The combined value of five major giga projects, NEOM, Qiddiya, Red Sea Global, ROSHN and Diriyah, is expected to exceed USD 1 trillion at completion, despite the recently announced recalibration of some projects, credit ratings agency Fitch said in its latest report. However, the study also noted that roughly USD 115 billion of giga-project contracts have been awarded since 2019.
“We estimate about half of their total funding, including debt and capital, has been financed by the Public Investment Fund. Recourse to bank borrowing is low but has been increasing. We expect banks’ giga-project financing to rise as projects approach operational phases and financing can be supported by cash flows,” the rating agency said.
Fitch estimates that bank financing to giga projects was a modest 5%-7% of average sector loans at end-2025. New project awards fell by almost 50% in 2025, but the value of contracts awarded since 2022 is about USD 435 billion, providing significant business opportunities for banks. This should put total exposure to giga projects, both on- and off-balance-sheet, below 10% of the sector’s combined credit risk, the report claimed.
“Delays in giga-project execution or substantial recalibration of their scale could affect the banking sector’s asset-quality metrics in the longer term. However, current low exposure means the projects are unlikely to lead to significant increases in system-wide Stage 2 and Stage 3 loan ratios in 2026-2027,” the report said.
Fitch expects financing requirements for broader “Vision 2030” diversification projects to translate into sustained strong bank loan growth, despite the announced recalibration.
“This will, in turn, drive greater diversification of Saudi banks’ funding sources, underpinning further growth of Saudi Arabia’s debt capital markets, including international issuance,” the agency continued, while adding, that Saudi banks’ exposure to these giga-projects remains modest but is likely to rise as some projects become operational.

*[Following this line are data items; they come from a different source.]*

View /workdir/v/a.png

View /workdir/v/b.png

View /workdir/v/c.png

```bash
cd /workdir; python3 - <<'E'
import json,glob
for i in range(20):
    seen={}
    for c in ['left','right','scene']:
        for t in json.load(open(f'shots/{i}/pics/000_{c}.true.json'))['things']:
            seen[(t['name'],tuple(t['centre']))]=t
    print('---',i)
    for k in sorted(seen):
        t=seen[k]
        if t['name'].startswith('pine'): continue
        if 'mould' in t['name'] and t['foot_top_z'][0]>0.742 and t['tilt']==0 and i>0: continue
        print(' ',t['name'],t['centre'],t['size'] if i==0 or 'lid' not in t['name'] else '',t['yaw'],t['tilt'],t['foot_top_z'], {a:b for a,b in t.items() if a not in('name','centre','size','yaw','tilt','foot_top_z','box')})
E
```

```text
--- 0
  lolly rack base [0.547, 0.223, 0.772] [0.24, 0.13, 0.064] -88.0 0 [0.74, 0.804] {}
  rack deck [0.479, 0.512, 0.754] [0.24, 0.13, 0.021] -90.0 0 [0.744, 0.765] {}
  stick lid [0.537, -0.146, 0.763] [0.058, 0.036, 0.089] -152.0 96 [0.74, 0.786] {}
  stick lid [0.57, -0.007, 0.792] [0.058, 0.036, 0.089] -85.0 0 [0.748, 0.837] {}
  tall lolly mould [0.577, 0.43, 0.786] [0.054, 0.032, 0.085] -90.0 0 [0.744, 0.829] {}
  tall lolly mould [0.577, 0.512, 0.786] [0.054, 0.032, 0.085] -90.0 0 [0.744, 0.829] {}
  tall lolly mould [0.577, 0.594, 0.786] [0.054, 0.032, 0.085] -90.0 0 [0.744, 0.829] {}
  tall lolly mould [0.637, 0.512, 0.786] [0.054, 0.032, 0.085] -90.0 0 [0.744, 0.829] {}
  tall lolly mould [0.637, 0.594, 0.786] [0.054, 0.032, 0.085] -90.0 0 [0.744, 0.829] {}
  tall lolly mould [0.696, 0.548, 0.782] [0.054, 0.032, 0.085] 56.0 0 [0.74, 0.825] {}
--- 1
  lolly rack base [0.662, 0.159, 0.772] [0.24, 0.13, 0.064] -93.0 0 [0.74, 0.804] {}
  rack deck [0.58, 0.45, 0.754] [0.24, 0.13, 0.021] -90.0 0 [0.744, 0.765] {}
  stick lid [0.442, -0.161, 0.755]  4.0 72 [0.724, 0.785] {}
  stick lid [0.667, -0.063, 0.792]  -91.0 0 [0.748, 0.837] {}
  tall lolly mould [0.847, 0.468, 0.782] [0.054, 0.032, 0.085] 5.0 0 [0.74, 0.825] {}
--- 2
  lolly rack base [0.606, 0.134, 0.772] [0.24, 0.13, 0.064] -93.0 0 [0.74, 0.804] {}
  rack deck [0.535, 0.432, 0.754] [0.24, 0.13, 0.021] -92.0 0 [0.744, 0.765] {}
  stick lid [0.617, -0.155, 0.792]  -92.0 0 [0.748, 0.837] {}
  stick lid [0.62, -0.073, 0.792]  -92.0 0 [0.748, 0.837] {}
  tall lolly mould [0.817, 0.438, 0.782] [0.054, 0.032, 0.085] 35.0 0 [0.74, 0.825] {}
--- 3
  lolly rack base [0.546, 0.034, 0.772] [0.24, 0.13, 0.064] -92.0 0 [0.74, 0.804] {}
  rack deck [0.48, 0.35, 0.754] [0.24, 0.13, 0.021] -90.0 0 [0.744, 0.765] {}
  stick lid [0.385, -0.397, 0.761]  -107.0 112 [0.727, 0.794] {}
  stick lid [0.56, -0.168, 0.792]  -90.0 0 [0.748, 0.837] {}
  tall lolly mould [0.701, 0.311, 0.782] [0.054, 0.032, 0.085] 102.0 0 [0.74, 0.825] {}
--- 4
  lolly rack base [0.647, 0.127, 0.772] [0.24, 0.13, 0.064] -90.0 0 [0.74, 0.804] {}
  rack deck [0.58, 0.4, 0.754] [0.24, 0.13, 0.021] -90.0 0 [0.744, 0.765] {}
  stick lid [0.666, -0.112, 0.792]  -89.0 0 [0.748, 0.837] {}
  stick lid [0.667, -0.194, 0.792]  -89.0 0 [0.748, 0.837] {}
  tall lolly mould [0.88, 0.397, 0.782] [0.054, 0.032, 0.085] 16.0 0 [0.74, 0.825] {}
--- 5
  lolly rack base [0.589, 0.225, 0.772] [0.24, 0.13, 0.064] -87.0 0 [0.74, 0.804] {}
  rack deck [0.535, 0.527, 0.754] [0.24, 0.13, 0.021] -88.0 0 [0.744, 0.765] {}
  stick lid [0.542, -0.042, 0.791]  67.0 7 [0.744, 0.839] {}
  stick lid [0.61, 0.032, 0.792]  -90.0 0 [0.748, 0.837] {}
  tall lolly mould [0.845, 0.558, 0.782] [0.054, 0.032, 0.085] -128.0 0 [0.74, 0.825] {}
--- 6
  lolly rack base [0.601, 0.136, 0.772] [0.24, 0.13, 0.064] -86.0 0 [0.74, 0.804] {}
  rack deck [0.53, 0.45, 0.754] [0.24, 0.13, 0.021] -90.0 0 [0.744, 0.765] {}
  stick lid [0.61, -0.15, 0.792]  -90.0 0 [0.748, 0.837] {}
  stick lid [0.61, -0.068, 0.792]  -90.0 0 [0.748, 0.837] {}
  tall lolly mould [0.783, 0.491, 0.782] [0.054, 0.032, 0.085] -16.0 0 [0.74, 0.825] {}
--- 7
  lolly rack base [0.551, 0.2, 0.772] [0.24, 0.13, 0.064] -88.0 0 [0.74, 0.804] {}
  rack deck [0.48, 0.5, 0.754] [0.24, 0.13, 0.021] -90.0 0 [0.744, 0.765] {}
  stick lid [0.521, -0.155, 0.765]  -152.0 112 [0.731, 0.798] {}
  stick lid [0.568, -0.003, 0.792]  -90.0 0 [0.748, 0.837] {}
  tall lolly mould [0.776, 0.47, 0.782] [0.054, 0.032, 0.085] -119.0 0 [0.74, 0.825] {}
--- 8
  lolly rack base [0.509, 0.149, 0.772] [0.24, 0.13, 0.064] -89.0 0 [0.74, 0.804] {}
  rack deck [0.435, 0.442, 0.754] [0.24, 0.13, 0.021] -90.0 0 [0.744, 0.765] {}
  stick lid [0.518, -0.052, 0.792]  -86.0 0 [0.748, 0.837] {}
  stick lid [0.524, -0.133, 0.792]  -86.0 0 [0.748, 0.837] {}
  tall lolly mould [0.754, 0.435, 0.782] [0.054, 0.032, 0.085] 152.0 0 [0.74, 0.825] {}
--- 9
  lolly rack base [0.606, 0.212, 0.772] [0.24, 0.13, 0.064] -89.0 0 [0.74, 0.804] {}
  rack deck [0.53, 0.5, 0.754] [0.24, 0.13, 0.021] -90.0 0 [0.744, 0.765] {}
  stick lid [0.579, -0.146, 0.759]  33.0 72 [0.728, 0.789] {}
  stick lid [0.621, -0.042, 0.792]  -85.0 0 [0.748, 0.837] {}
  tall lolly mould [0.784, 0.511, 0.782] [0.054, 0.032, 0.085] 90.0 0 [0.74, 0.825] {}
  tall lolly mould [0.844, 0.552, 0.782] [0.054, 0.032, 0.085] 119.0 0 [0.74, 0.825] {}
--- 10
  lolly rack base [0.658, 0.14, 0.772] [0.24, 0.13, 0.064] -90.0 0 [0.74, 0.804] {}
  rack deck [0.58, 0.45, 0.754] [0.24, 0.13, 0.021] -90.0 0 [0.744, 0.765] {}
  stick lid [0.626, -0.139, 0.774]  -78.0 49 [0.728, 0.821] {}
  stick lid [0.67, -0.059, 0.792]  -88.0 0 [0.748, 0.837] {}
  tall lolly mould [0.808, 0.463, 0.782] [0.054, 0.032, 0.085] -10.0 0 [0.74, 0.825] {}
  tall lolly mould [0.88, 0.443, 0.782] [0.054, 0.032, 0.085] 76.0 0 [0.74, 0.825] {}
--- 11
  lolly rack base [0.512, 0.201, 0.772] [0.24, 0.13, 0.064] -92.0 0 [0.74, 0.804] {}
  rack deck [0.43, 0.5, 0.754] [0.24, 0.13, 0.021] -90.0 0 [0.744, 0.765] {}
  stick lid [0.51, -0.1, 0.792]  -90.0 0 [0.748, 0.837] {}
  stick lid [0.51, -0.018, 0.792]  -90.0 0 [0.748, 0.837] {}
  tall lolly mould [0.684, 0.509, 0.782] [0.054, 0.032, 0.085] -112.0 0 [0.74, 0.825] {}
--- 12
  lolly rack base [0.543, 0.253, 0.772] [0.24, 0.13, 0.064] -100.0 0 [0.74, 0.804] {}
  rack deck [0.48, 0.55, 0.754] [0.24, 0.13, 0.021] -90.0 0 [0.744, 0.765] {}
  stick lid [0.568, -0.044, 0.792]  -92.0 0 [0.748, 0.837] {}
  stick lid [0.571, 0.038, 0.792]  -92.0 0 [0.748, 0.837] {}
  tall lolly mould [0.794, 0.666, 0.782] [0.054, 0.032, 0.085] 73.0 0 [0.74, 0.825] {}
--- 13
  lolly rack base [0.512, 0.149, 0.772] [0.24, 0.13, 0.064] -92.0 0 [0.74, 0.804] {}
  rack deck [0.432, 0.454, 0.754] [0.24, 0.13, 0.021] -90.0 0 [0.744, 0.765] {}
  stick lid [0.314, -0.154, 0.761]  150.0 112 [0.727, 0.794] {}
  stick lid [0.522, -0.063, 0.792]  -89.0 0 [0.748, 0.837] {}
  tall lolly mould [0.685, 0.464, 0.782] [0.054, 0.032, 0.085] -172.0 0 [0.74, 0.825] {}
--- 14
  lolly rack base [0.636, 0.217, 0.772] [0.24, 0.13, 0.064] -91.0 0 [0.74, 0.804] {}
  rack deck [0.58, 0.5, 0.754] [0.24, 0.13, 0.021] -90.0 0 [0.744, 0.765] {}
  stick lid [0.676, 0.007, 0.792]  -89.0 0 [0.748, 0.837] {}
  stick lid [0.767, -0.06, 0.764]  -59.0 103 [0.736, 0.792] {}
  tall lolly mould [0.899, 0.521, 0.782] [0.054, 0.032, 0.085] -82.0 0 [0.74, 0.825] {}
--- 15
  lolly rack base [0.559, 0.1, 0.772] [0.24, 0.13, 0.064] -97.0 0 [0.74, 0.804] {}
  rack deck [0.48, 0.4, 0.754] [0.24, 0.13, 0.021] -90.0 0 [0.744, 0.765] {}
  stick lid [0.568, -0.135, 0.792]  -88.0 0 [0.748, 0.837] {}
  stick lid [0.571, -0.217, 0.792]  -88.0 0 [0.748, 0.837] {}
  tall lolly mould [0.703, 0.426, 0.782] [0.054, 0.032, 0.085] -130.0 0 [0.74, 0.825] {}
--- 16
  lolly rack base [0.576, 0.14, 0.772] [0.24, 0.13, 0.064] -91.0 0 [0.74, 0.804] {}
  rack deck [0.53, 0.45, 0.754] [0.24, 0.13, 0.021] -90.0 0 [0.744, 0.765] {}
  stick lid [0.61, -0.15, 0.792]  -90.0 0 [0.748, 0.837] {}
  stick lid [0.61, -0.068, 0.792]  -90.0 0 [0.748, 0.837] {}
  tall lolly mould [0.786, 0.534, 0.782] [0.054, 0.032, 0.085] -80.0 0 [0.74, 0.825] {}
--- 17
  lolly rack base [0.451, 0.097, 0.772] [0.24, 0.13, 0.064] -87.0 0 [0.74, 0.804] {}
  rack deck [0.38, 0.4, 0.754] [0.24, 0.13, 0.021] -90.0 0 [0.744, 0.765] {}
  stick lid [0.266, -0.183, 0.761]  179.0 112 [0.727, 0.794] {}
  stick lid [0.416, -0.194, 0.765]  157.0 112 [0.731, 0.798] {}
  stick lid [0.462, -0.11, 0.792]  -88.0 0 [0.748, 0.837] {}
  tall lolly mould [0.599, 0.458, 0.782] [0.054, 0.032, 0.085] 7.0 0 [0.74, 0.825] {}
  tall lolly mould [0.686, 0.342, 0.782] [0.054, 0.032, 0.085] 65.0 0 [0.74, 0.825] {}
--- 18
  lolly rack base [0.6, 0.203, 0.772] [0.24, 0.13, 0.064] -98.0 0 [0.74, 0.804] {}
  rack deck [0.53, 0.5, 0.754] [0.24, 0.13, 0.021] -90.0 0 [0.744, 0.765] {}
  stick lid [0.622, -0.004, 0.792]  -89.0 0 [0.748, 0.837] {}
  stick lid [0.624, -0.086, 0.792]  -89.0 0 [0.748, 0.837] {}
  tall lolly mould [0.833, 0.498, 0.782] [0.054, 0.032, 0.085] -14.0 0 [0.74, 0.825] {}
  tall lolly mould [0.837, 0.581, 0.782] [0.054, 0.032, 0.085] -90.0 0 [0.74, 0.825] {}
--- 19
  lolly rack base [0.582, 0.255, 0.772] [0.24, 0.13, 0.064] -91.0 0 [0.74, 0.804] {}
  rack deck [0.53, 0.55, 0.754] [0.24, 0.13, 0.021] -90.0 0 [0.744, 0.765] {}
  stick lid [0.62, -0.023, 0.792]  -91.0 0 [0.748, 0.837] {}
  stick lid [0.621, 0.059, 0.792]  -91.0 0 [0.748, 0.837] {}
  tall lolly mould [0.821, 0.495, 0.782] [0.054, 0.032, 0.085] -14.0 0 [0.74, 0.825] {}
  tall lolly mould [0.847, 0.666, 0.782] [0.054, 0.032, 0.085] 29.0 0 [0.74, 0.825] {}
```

“We expect banks’ giga-project financing to rise as projects approach operational phases and financing can be supported by cash flows. We believe this type of financing mostly carries risk-weighting of around 80%-130%, so greater lending to these initiatives could weigh on capital. This, coupled with more stringent capital regulation, could encourage banks to make greater use of tools such as residential mortgage-backed securities (RMBS) and significant risk transfers (SRTs) to relieve pressure on capital ratios, or to adjust their dividend payouts,” Fitch remarked.